Background: Anorexia Nervosa (AN) has a devastating impact on the psychological and physical well being of affected individuals. There is an extensive body of literature on interventions in AN, however more studies are needed to establish which form of pharmacotherapy is effective. The few meta-analyses that have been done are based on one type of medication only. This article is the first to present data on three different, most commonly used, forms of pharmacotherapy. The primary objective of this meta-analysis was to create an overview and to determine the efficacy of three forms of pharmacotherapy (antidepressants, antipsychotics, hormonal therapy) compared to treatment with placebo in patients with AN. Method: A systematic literature search was performed to identify all randomized controlled intervention trials investigating the effectiveness of pharmacotherapy for AN within the following databases: PubMed, PsycINFO, Embase and Cochrane Library. In addition, 32 relevant reviews and meta-analyses were screened for additional intervention studies.
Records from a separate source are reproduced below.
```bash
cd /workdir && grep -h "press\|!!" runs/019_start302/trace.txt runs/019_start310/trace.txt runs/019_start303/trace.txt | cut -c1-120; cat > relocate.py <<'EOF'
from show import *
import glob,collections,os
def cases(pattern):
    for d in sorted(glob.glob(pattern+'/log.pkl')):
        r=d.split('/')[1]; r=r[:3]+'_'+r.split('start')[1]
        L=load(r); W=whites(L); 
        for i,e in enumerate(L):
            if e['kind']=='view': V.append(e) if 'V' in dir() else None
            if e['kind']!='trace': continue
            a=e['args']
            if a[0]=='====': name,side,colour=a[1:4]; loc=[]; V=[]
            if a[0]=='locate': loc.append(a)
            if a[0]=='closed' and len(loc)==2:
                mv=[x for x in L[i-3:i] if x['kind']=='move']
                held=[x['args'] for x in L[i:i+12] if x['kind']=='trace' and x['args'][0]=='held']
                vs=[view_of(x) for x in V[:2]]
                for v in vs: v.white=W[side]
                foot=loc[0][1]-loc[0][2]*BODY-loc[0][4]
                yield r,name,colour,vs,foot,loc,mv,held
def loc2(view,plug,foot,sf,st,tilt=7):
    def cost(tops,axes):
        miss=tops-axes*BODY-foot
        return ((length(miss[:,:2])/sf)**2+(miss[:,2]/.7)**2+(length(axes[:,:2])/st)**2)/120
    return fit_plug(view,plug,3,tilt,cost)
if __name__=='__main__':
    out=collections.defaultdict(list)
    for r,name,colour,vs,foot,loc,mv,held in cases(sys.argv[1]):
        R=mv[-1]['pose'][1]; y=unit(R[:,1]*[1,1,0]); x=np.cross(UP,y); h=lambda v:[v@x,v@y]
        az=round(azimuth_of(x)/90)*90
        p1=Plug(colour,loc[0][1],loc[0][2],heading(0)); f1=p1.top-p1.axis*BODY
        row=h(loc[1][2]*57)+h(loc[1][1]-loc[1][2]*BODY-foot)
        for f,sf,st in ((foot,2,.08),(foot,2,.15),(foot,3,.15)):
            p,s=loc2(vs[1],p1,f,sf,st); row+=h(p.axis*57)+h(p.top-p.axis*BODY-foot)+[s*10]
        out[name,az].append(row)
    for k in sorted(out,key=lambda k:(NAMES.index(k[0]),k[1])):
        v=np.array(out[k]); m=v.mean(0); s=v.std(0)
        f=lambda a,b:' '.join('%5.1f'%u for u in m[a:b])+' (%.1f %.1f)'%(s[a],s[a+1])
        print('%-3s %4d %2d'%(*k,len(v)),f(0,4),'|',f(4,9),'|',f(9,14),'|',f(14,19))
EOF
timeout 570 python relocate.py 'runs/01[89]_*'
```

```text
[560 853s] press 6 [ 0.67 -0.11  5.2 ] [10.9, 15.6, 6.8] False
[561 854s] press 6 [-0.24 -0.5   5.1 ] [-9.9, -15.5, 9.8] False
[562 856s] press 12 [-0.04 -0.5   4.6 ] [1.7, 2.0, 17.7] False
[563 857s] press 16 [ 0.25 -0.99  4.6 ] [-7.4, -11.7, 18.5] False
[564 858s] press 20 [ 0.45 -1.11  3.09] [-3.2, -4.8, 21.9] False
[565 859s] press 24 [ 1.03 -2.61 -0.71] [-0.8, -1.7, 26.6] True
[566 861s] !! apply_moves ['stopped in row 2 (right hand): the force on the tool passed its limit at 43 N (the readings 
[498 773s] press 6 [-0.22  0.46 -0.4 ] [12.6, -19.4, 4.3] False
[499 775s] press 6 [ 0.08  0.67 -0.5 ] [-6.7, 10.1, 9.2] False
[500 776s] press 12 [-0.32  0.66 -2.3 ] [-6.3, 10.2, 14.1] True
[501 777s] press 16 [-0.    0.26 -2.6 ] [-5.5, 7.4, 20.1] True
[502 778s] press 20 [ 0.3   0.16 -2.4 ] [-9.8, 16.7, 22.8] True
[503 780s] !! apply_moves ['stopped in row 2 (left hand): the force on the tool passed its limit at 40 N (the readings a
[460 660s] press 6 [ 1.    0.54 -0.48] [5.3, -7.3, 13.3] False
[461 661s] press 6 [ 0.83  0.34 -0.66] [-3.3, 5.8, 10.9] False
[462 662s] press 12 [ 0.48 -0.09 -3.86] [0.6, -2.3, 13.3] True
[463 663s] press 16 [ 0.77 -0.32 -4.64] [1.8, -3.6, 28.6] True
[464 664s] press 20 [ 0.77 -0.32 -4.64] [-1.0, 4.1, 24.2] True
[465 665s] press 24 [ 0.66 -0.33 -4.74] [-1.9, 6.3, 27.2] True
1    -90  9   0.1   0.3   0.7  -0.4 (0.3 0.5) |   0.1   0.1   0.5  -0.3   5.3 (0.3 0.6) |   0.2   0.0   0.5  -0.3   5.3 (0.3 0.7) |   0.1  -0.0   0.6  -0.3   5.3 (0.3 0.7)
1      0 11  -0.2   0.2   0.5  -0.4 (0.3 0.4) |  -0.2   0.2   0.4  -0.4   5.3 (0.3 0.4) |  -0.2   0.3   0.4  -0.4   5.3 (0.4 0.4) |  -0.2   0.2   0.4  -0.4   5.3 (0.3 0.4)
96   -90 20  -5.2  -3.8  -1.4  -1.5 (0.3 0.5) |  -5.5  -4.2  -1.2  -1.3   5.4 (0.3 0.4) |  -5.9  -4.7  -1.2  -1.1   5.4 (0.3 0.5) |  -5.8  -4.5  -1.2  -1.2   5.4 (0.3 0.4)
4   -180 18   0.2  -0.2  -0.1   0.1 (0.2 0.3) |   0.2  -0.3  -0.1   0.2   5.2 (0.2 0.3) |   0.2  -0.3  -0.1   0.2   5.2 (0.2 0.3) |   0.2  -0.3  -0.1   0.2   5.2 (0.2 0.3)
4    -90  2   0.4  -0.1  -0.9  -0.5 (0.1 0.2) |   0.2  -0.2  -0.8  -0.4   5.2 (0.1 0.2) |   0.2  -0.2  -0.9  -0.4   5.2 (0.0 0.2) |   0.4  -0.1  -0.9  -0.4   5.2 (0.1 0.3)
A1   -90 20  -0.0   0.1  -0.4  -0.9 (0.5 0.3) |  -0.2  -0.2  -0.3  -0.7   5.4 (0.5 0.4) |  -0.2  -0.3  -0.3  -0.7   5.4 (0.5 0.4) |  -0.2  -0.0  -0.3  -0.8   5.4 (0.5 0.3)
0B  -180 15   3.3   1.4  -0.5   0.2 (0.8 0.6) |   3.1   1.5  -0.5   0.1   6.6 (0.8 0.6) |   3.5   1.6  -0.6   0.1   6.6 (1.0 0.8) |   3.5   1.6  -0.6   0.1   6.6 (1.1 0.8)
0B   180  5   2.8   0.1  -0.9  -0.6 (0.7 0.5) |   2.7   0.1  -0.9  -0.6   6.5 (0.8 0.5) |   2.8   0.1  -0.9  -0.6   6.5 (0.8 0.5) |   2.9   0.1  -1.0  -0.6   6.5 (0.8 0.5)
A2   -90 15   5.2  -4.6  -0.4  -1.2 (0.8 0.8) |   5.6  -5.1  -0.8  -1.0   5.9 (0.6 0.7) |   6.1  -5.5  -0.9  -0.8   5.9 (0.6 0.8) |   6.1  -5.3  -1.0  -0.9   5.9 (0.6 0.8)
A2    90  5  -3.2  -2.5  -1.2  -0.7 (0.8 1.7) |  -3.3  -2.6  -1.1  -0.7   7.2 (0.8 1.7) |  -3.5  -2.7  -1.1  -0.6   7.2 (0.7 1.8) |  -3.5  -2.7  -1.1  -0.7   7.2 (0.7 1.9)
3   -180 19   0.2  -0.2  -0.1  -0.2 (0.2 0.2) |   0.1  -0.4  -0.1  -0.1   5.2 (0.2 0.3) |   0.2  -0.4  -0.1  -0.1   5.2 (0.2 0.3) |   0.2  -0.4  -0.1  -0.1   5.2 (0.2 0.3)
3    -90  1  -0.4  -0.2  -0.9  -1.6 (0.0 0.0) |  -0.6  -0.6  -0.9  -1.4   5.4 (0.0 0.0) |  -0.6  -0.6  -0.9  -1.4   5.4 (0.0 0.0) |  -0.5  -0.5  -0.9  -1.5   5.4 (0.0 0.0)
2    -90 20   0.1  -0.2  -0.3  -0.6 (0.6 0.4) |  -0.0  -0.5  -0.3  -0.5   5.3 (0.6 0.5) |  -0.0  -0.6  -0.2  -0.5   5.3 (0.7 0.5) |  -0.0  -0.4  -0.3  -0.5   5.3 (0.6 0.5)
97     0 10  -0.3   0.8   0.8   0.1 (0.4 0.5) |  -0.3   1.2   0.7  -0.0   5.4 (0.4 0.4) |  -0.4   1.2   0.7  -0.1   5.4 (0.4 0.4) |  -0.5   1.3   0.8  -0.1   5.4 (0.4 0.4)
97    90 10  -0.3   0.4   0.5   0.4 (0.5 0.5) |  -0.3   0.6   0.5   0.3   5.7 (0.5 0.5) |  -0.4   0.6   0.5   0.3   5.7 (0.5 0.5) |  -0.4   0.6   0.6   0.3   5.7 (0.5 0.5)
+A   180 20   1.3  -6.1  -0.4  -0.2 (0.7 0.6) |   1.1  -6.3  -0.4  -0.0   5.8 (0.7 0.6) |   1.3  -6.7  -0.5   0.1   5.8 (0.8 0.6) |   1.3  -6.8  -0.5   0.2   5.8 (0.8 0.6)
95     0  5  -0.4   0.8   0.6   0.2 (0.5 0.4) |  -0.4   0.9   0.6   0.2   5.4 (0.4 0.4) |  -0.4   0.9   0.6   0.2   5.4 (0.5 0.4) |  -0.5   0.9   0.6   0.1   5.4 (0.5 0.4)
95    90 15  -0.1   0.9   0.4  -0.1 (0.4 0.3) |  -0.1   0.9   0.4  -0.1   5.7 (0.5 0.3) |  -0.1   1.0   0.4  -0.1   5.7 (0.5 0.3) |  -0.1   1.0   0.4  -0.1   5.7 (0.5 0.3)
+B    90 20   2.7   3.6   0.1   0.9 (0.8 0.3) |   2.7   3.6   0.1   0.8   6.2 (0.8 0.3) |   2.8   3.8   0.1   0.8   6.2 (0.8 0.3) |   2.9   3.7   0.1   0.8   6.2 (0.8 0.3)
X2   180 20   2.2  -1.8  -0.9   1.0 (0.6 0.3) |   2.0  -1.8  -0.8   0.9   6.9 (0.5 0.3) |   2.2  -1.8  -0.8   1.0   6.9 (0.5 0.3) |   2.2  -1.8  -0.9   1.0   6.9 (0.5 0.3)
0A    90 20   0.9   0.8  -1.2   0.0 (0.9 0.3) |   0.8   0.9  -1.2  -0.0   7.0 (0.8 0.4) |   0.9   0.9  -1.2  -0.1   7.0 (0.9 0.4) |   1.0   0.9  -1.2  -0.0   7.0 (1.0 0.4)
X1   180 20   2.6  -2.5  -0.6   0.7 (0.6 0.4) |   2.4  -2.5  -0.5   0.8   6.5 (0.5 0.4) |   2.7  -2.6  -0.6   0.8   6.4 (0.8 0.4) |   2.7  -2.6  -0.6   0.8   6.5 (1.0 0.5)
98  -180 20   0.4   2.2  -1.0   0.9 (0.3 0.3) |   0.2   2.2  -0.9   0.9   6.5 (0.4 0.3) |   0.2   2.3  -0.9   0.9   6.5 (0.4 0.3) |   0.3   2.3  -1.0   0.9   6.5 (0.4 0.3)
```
A meta-analysis was performed on a total of 18 included studies (N = 869). Efficacy was measured in terms of weight gain or weight restoration. Results: The pooled effect sizes indicating the difference between antidepressants and placebo, and between antipsychotics and placebo on weight were not significant. Because of the small sample size no meta regression and subgroup analyses could be conducted. The pooled effect size indicating the difference between hormonal therapy and the placebo condition on weight (all weight measures) at post-treatment was 0.42 (95% CI: 0.11 ~ 0.73), which was significant. For hormonal therapy heterogeneity was high (I2 = 64.70). No evidence for publication bias was found. Meta-regression analyses of the weeks of medication treatment (slope = -0.008) yielded a significant effect (p = 0.04). Conclusions: In this study we found that hormonal therapy has a significantly larger effect on weight compared to placebo in the treatment of AN. However for these analyses heterogeneity was high, which means that these results have to be regarded with caution. We found that anti-depressants and antipsychotics had no significant effect on weight compared to placebo in the treatment of AN, although the power to detect significant effects was too low.